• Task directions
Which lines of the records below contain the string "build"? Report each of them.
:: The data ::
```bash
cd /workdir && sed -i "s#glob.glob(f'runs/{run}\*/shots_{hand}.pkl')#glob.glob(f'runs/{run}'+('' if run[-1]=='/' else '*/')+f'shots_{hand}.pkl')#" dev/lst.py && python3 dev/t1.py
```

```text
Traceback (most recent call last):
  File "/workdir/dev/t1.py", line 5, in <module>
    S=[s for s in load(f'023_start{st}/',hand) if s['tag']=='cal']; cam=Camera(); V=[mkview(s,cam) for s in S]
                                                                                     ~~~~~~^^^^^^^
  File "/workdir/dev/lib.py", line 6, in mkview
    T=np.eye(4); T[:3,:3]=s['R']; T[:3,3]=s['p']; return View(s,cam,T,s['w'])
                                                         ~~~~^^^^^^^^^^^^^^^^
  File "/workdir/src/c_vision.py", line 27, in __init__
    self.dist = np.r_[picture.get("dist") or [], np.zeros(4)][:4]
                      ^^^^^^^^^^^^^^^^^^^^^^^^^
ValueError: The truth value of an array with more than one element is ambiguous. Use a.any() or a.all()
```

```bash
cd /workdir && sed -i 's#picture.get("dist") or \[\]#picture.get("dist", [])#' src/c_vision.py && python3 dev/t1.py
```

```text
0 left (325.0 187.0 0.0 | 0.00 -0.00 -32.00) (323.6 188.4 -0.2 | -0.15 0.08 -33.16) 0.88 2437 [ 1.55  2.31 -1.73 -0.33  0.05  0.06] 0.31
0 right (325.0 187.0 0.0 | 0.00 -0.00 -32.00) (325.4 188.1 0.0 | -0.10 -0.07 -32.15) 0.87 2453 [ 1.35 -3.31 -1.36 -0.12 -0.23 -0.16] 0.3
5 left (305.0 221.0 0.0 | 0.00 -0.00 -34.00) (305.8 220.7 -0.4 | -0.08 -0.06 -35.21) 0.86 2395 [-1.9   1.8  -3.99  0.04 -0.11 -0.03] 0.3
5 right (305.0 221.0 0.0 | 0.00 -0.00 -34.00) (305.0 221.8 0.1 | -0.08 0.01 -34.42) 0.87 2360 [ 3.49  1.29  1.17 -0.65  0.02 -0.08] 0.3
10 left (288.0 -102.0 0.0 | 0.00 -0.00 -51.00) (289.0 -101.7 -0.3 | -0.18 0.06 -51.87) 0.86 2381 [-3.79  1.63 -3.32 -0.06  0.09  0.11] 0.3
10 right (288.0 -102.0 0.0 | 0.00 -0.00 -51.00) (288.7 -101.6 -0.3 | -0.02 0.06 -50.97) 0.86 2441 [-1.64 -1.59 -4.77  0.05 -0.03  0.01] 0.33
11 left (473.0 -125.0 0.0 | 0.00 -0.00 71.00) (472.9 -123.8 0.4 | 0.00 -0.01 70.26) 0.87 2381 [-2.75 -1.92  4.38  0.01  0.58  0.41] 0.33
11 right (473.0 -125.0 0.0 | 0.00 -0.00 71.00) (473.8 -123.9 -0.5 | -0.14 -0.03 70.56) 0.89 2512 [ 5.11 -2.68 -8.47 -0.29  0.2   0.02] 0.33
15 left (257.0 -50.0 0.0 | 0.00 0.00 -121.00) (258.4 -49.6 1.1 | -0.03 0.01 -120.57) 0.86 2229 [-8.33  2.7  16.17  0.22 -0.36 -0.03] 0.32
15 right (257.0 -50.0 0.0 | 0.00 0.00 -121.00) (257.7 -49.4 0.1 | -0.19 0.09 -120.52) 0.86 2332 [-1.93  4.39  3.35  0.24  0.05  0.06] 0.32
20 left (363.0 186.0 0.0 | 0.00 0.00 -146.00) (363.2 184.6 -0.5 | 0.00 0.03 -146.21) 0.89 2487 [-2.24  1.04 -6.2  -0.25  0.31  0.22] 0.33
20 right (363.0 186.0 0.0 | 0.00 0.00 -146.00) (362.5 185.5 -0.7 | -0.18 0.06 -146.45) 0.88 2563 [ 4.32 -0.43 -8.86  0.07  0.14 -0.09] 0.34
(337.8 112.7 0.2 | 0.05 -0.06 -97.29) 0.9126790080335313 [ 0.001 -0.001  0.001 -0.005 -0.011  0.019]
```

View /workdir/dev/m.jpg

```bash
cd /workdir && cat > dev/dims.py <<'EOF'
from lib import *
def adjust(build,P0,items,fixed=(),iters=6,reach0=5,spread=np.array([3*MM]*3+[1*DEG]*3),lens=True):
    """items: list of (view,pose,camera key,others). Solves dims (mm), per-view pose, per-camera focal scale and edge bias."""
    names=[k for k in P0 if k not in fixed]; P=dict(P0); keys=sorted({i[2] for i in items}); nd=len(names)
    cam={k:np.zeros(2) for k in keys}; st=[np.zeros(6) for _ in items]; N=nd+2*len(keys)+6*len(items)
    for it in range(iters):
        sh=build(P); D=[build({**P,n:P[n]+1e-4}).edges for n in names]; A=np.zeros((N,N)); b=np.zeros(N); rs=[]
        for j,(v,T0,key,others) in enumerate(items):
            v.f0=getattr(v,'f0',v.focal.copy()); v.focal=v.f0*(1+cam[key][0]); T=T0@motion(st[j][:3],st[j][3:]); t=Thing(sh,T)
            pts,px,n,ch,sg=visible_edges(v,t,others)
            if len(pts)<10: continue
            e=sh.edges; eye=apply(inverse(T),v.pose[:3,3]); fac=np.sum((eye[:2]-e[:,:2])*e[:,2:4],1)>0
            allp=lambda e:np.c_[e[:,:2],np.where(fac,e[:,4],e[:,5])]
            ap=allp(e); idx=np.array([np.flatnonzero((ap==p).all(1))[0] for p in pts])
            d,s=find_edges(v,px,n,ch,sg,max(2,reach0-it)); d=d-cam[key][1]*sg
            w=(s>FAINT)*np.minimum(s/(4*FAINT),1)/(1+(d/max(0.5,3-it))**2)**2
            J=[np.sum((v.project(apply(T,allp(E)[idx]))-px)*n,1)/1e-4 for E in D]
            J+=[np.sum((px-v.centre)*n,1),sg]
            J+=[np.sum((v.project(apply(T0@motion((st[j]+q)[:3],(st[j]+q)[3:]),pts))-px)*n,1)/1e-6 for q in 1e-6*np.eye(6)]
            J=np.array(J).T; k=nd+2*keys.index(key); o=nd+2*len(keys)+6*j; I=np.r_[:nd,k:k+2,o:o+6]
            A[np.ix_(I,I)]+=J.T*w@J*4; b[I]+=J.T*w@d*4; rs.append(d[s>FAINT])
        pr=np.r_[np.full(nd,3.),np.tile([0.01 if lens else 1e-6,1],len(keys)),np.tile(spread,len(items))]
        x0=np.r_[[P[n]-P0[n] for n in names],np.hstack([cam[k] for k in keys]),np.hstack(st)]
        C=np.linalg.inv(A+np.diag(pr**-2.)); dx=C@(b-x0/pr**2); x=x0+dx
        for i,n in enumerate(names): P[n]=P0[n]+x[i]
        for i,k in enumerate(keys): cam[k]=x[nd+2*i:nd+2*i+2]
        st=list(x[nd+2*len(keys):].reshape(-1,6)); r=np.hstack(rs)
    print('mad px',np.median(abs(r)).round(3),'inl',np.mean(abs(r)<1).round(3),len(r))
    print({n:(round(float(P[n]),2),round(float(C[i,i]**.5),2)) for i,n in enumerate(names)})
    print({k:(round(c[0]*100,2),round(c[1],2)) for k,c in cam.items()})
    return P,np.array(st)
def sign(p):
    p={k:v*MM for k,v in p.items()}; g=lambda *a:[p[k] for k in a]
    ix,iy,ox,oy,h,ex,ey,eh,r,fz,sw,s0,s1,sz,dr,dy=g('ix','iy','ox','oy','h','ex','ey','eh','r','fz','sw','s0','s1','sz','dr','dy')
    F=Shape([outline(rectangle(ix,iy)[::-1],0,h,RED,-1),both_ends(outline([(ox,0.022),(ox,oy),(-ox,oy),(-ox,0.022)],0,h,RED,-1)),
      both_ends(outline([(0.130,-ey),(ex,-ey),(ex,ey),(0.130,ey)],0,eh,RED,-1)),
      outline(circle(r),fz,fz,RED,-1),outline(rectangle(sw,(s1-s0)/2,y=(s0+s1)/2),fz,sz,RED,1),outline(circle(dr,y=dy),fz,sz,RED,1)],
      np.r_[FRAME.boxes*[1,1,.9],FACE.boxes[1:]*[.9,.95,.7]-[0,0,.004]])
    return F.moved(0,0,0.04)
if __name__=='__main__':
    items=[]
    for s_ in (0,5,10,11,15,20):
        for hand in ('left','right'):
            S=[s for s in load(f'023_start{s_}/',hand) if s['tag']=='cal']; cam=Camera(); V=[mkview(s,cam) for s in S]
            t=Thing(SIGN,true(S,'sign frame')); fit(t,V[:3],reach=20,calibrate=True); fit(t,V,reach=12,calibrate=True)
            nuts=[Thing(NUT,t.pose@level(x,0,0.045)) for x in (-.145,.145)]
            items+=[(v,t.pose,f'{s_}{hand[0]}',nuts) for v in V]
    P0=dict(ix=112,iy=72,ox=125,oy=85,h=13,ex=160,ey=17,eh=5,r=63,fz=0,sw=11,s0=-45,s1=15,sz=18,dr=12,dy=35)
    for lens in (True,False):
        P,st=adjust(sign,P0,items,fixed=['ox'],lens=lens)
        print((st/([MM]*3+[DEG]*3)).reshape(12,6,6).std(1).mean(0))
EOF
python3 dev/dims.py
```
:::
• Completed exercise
def adjust(build,P0,items,fixed=(),iters=6,reach0=5,spread=np.array([3*MM]*3+[1*DEG]*3),lens=True):
        sh=build(P); D=[build({**P,n:P[n]+1e-4}).edges for n in names]; A=np.zeros((N,N)); b=np.zeros(N); rs=[]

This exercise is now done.